BACKGROUND AND SUMMARY OF THE INVENTION
The catalytic reaction of an alkene oxide such as propylene oxide (PO) and carbon dioxide may results in various products, e.g cyclic propylene carbonates used as solvent in coatings. Another important product is polypropylenecarbonate, an alternating copolymer obtainable from the ring opened reaction of said alkene oxide (epoxide) in the presence of carbon dioxide.
Polyalkylene carbonates are useful materials because of their properties such as clean combustion, transparency, excellent gas barrier, improvements of tensile strength in blends etc. These polymers may be obtained from the alternating copolymerization of carbon dioxide and oxiranes (epoxides). The process needs a catalyst in order to proceed. These
catalysts may either be molecular and soluble in appropriate organic solvents or may be heterogeneous catalysts.
According to the prior art, several systems are used as catalysts in the copolymerization of epoxides and carbon dioxide. These catalysts compromise compounds or mixtures of compounds that are prepared from metal-alkyl compounds such as diethyl zinc or trimethyl aluminum (see, e.g. J. Am.Chem. Soc. 2000, 122, 12487 by Darensbrough, Wildeson, Yarbrough, Reibenspies or Polym. Mater. Sci. Eng. 1996, 74, 431, by Darensbrough). Co- reacting compounds in the preparation are, in general, compounds with Broendsted acidic properties, amongst others, phenols, alcohols, carboxylic acids (see, e.g., Polymer 2002, 43, 4535-43, Hsu, Tan), acetonates, keto-iminates (see, e.g. Angew. Chem., Int. Ed. 2002, 41(14), 2599, Moore D. R. Cheng M. JLobkovsky EB. Coates GW). Metal amides such as Zn(di(bistrimethylsilylamid) have been applied as well. Metal alkyl compounds and amides are expensive and sensitive to air and in part even self-igniting. They are therefore hard to handle on an industrial scale.
Chromium catalysts have been described, e.g. by Holmes and coworkers in: Macromolecules (2000) 33, 303. However, chromium catalyst residues are not readily removed and yield colored polymer products. Such catalysts also show high tendency to form cyclic compounds. Also, metal salts may be used as catalyst precursors, but catalysts containing these compounds still lack the catalytic activity needed for a useful production process.
In summary, activity and productivity as well as safety compatibility of the catalysts containing Zn known from the prior art are limited. Furthermore, the catalysts known from the prior art are molecular in nature and do not form a porous framework by themselves, said framework being a particularly advantageous embodiment for the realization of these reactions in industrial-scale reactors. In summary, a need exists for new catalysts to be used for these polymerization reactions if they are to be commercialized.

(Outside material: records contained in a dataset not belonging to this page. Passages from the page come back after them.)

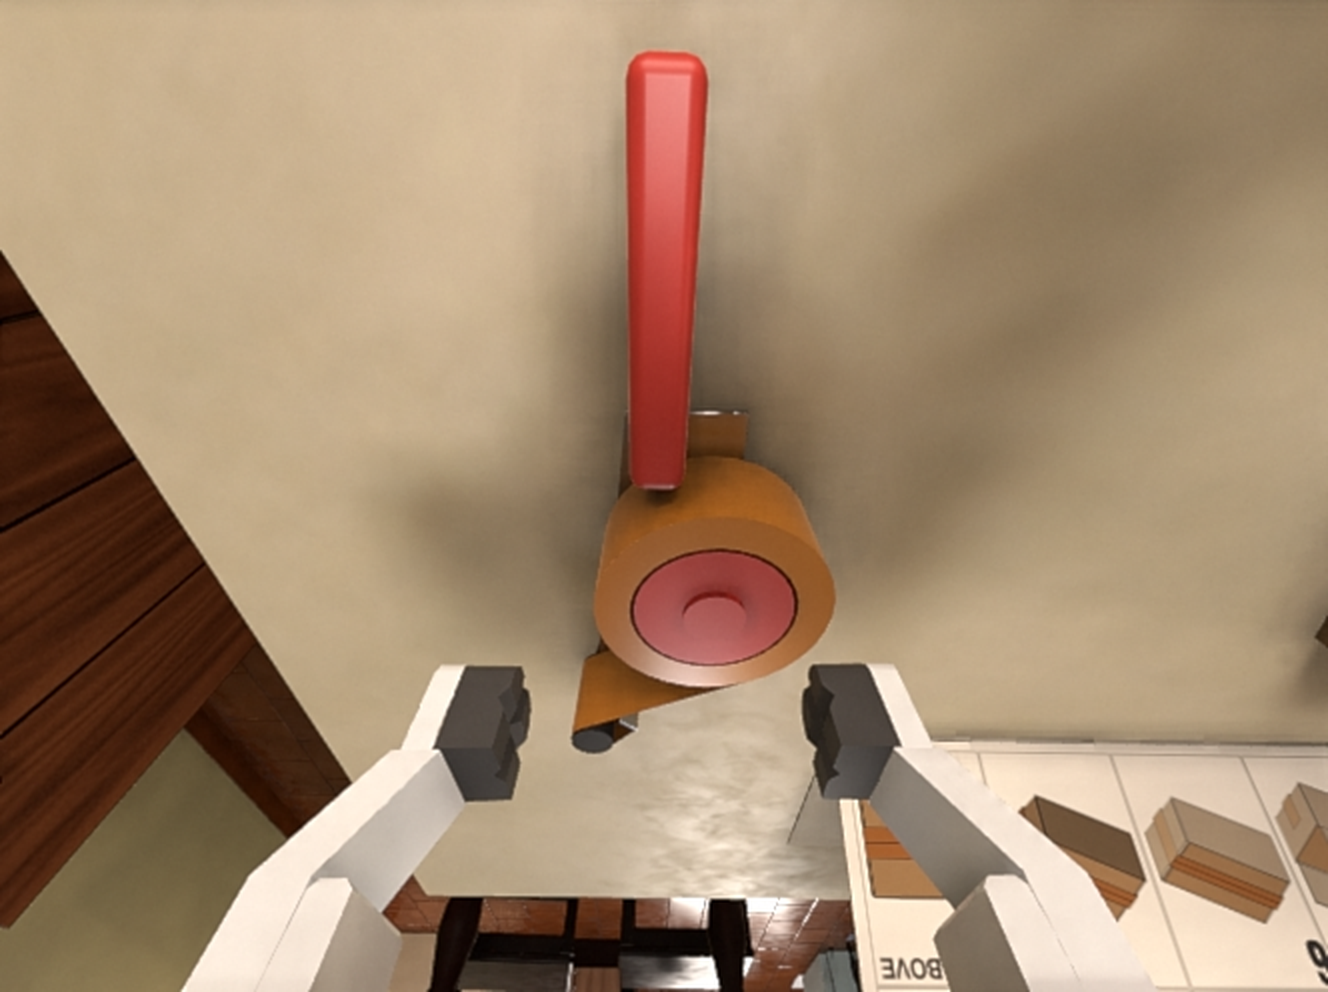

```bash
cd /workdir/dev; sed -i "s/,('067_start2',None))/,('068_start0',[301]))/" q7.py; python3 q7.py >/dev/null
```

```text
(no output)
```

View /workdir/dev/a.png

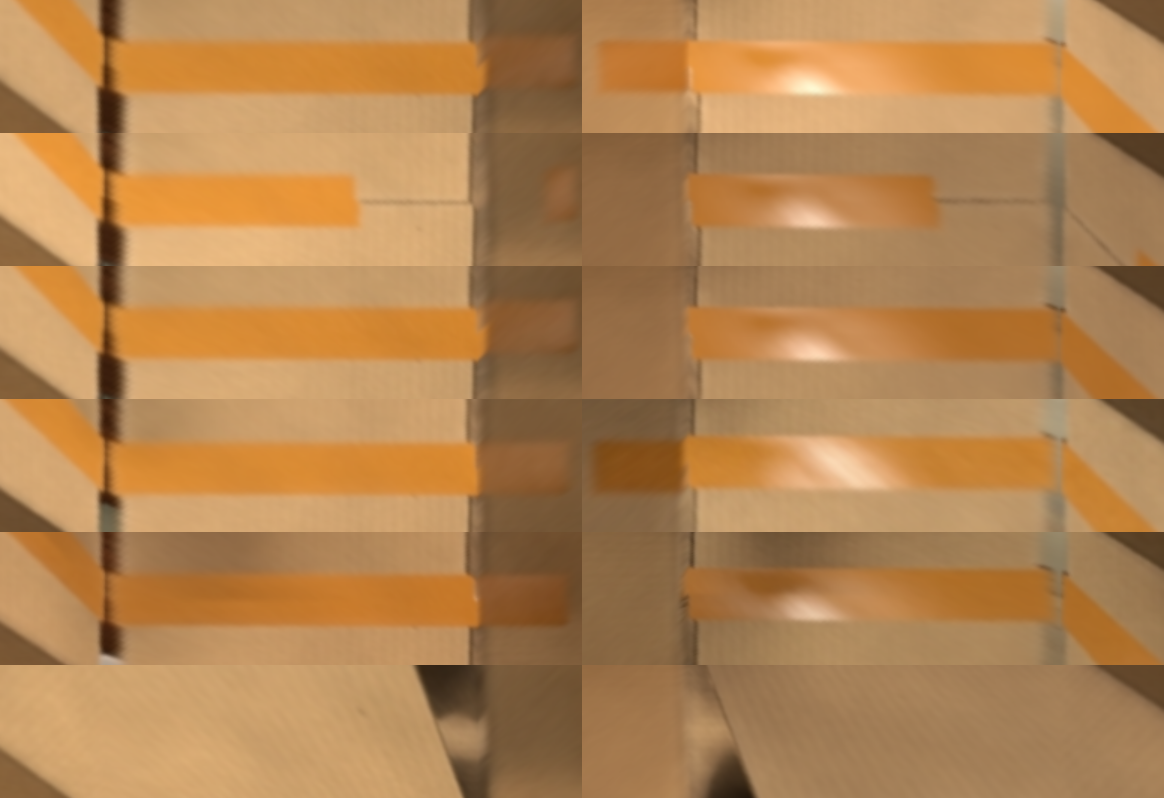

It would therefore be of importance to develop a solid state catalyst with a high number of accessible centers which optionally can be removed by filtration or sedimentation from the polymer product mixture. For example, one of the most active solid state catalysts, ZnGlutarates as prepared by Ree from Glutaric acid and ZnO, has a BET-surface area of less than 20 m2/g. It would obviously be of importance to develop high surface area catalysts.
In a promising novel and alternative strategy to create micro- and/or mesoporous catalytically active materials in general, metal ions and molecular organic building blocks are used to form so-called metal-organic frameworks (MOFs). The metal-organic framework materials as such are described, for example, in. US 5,648,508, EP-A-0 709 253, M. O'Keeffe et al., J. Sol. State Chem., 152 (2000) p. 3-20, H. Li et al., Nature AQ2 (1999) p. 276 seq., M. Eddaoudi et al., Topics in Catalysis 9 (1999) p. 105-111,B. Chen et al., Science 291 (2001) p. 1021-23.
Among the advantages of these novel materials, in particular for applications in catalysis, are the following:
(i) larger pore sizes can be realized than for the zeolites used presently (ii) the internal surface area is larger than for porous materials used presently
(iii) pore size and/or channel structure can be tailored over a large range
(iv) the organic framework components forming the internal surface can be functionalized easily
(v) the metal-organic framework according to the invention is stable even if no host, solvent or any other additional substance is present, i.e. the framework does not collapse and/or interpenetrate and/or change its shape and dimension. This puts the material according to the invention in contrast to other metal-organic materials that maybe used as catalysts.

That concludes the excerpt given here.